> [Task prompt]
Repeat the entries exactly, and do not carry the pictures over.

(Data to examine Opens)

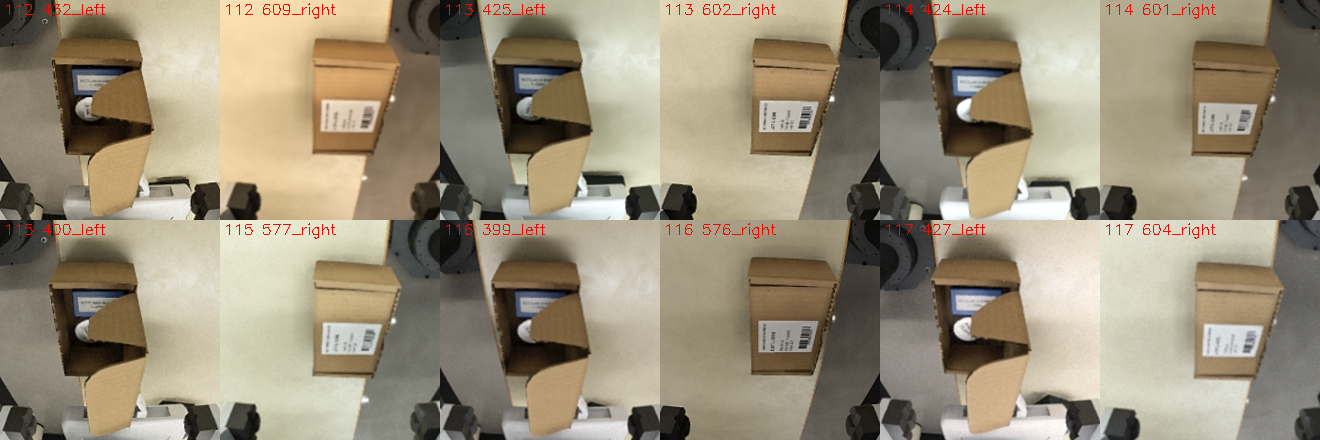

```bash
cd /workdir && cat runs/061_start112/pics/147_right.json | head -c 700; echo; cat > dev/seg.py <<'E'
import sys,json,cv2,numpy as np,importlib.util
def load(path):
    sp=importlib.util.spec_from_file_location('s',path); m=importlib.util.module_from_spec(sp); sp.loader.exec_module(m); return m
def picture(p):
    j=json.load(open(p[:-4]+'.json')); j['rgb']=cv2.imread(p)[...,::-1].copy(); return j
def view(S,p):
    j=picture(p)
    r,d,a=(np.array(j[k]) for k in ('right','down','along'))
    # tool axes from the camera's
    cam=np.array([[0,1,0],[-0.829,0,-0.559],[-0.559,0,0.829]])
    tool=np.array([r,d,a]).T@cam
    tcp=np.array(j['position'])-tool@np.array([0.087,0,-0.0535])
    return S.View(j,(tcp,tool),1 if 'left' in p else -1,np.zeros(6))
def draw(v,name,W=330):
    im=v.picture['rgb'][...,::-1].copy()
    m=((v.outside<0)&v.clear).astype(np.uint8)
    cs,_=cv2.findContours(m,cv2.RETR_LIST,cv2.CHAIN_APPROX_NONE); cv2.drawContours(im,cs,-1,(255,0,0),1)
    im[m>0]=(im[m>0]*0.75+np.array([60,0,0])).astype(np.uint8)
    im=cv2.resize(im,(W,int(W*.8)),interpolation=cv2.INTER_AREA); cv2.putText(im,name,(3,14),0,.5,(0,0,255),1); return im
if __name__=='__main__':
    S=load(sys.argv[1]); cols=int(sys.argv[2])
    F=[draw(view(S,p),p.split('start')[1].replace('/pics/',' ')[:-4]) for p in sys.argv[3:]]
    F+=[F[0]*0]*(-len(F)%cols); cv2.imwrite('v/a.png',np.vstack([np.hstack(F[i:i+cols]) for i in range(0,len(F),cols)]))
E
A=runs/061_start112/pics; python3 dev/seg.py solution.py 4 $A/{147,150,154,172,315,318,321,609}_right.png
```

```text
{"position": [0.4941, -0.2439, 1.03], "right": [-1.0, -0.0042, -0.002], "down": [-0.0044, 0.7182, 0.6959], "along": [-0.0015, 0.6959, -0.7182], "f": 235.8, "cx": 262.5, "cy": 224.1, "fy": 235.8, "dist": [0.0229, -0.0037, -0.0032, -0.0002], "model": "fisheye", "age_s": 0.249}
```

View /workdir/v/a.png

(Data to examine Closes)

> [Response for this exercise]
```bash
cd /workdir && cat runs/061_start112/pics/147_right.json | head -c 700; echo; cat > dev/seg.py <<'E'
import sys,json,cv2,numpy as np,importlib.util
def load(path):
    sp=importlib.util.spec_from_file_location('s',path); m=importlib.util.module_from_spec(sp); sp.loader.exec_module(m); return m
def picture(p):
    j=json.load(open(p[:-4]+'.json')); j['rgb']=cv2.imread(p)[...,::-1].copy(); return j
def view(S,p):
    j=picture(p)
    r,d,a=(np.array(j[k]) for k in ('right','down','along'))
    # tool axes from the camera's
    cam=np.array([[0,1,0],[-0.829,0,-0.559],[-0.559,0,0.829]])
    tool=np.array([r,d,a]).T@cam
    tcp=np.array(j['position'])-tool@np.array([0.087,0,-0.0535])
    return S.View(j,(tcp,tool),1 if 'left' in p else -1,np.zeros(6))
def draw(v,name,W=330):
    im=v.picture['rgb'][...,::-1].copy()
    m=((v.outside<0)&v.clear).astype(np.uint8)
    cs,_=cv2.findContours(m,cv2.RETR_LIST,cv2.CHAIN_APPROX_NONE); cv2.drawContours(im,cs,-1,(255,0,0),1)
    im[m>0]=(im[m>0]*0.75+np.array([60,0,0])).astype(np.uint8)
    im=cv2.resize(im,(W,int(W*.8)),interpolation=cv2.INTER_AREA); cv2.putText(im,name,(3,14),0,.5,(0,0,255),1); return im
if __name__=='__main__':
    S=load(sys.argv[1]); cols=int(sys.argv[2])
    F=[draw(view(S,p),p.split('start')[1].replace('/pics/',' ')[:-4]) for p in sys.argv[3:]]
    F+=[F[0]*0]*(-len(F)%cols); cv2.imwrite('v/a.png',np.vstack([np.hstack(F[i:i+cols]) for i in range(0,len(F),cols)]))
E
A=runs/061_start112/pics; python3 dev/seg.py solution.py 4 $A/{147,150,154,172,315,318,321,609}_right.png
```

```text
{"position": [0.4941, -0.2439, 1.03], "right": [-1.0, -0.0042, -0.002], "down": [-0.0044, 0.7182, 0.6959], "along": [-0.0015, 0.6959, -0.7182], "f": 235.8, "cx": 262.5, "cy": 224.1, "fy": 235.8, "dist": [0.0229, -0.0037, -0.0032, -0.0002], "model": "fisheye", "age_s": 0.249}
```

View /workdir/v/a.png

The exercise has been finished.